FXStreet (Guatemala) – GBP/USD has been a bad performer and has lost a tremendous amount of ground while the Brexit concerns among mixed data, massive account deficit and the out-pricing of a rate hike from the BoE have all weighed on the pound during a risk averse period that has abandoned UK assets.
The price has collapsed from the consolidation around the 1.53 handle and plummeted almost 10 cents since the middle of November business with little two way action the way down. We are now trading at the lowest levels since June 2010.
So now where for GBP/USD?
Well, the Brexit scenario will certainly continue to weigh on the pound, especially as the media ramp up the hype over the coming months. “How the ‘Brexit’ risk premium evolves going forward will be very much linked to the ebb and flow of opinion polls. That was highlighted by the Scottish referendum in September 2014 which was an irrelevance for the markets until opinion polls suddenly shifted toward a vote for independence around 3 weeks prior to the vote,” explained analyst at BTMU.

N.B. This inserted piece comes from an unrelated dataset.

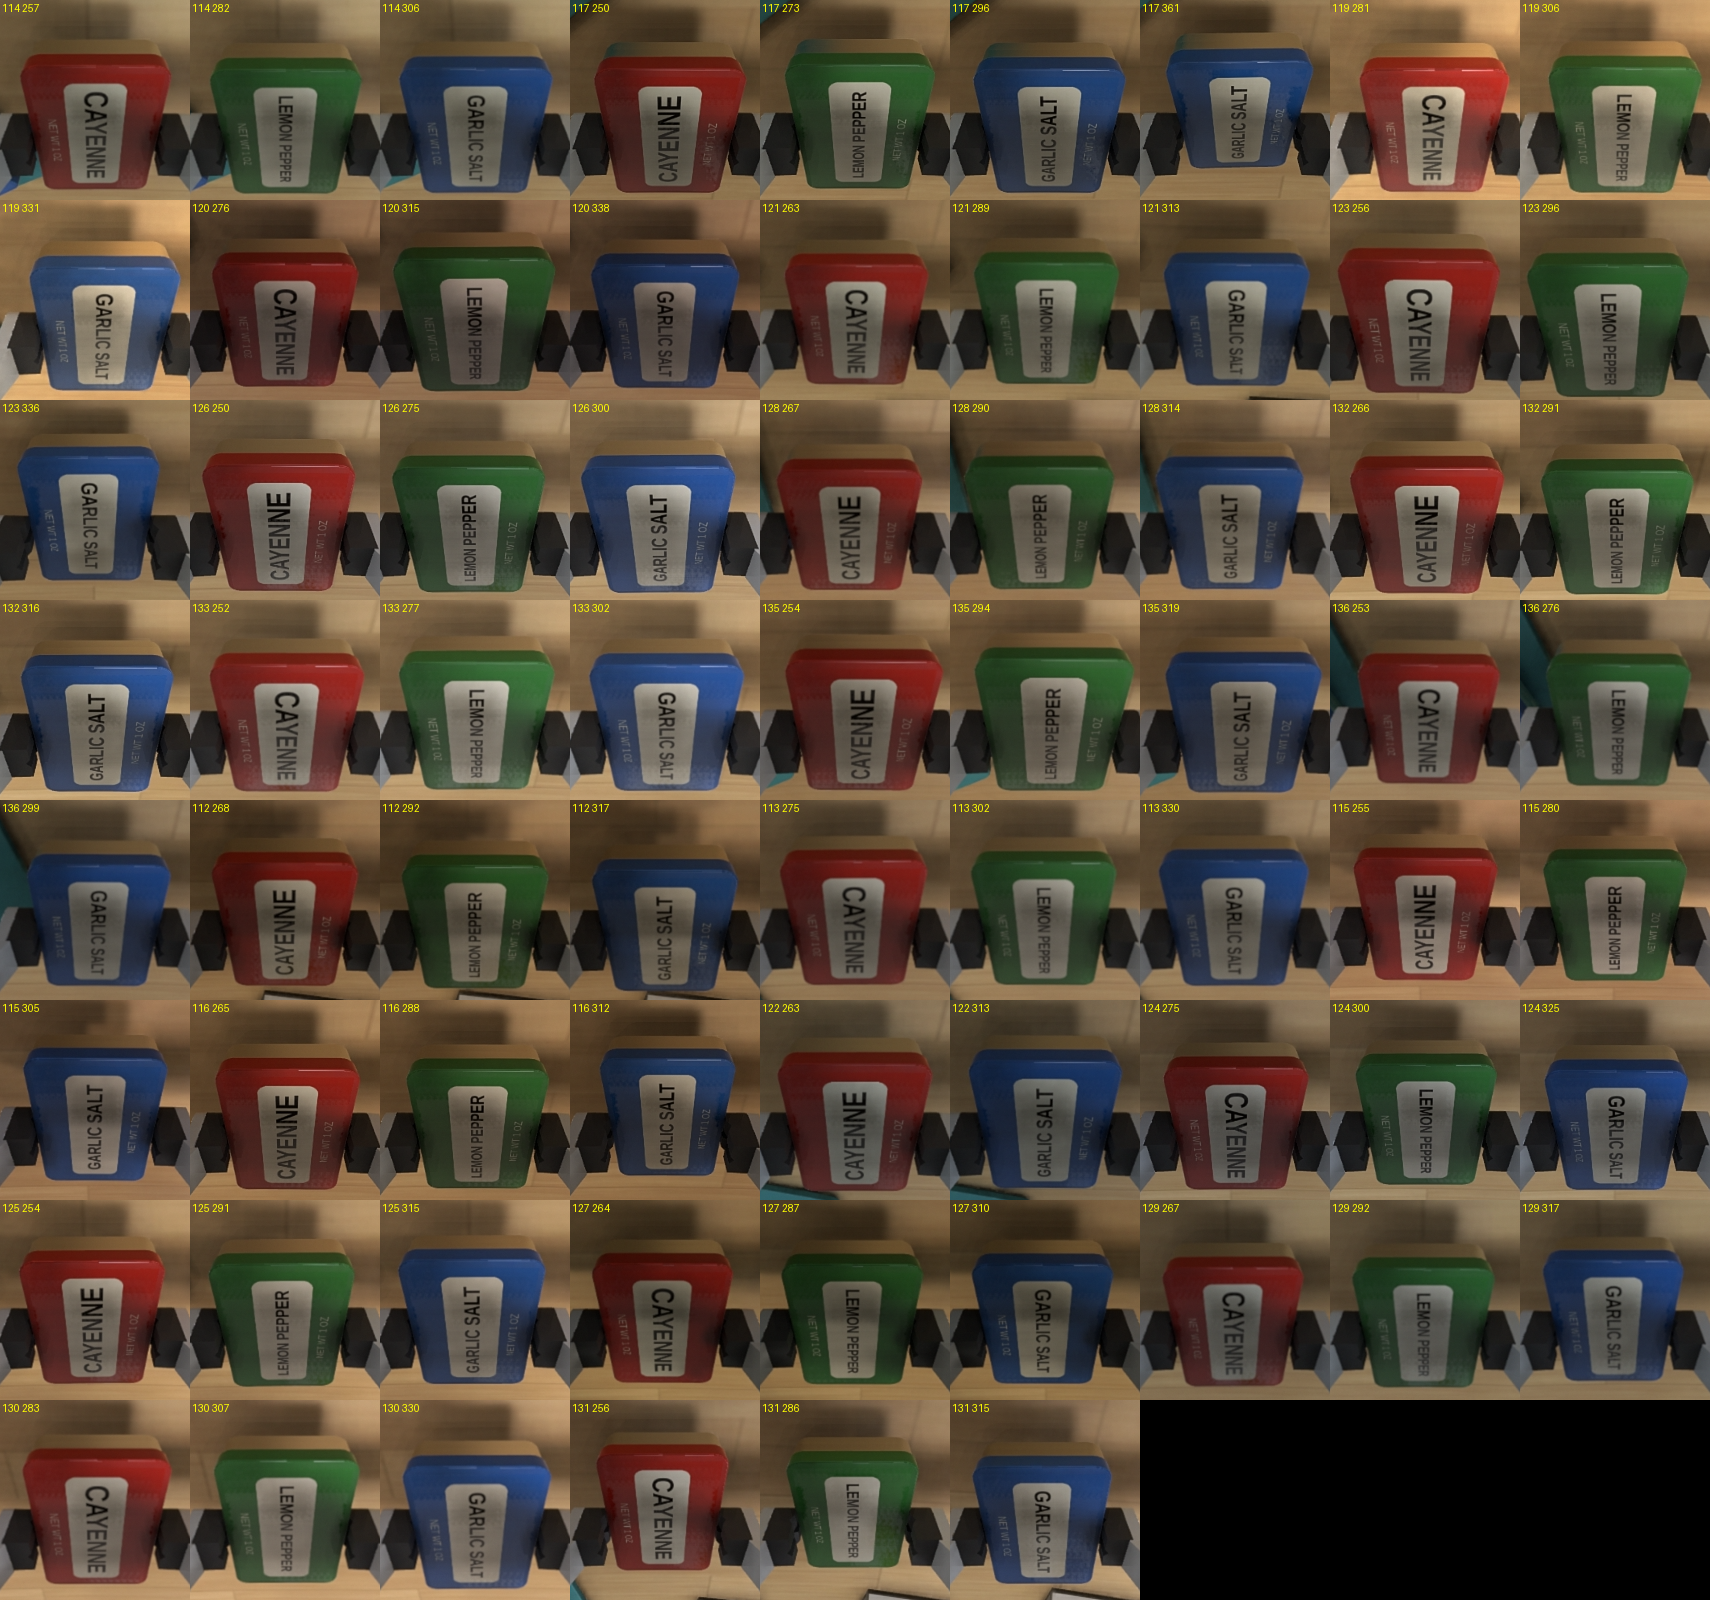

Another major factor in the pound is the massive account deficit. “The current account deficit totalled GBP 86.7bn in the four quarters to Q3 2015, some 4.7% of GDP. However, the total net FDI inflow in the same period amounted to GBP 84.8bn, effectively entirely financing the deficit. That FDI net inflow may well now diminish along with portfolio inflows and we certainly see the prospect of GBP/USD falling below the 1.4000 level temporarily as opinion polls sway back and forth.” explained the analyst at BTMU. However, they finished on a positive note, “Prospects for the pound will improve dramatically post- referendum assuming the UK votes to remain in the EU (our current view). That would pave the way for a BOE rate hike in August and a rebound in GBP/USD back above the 1.5000 level. Our year-end target is 1.5600.”
GBP/USD levels
Technically, GBP/USD is eroding the 30 year trend line support having scored below 1.4385 in recent trade. A break of 1.4350 would be significant and tally up with the analysts at BTMU’s outlook. Karen Jones, chief analyst at Commerzbank explained, “We noted the 13 count and the TD perfected set up on the daily chart and favour a small near term rebound. Directly above the market lies the accelerated downtrend at 1.4588, in order to alleviate downside pressure, a close above here will be needed.”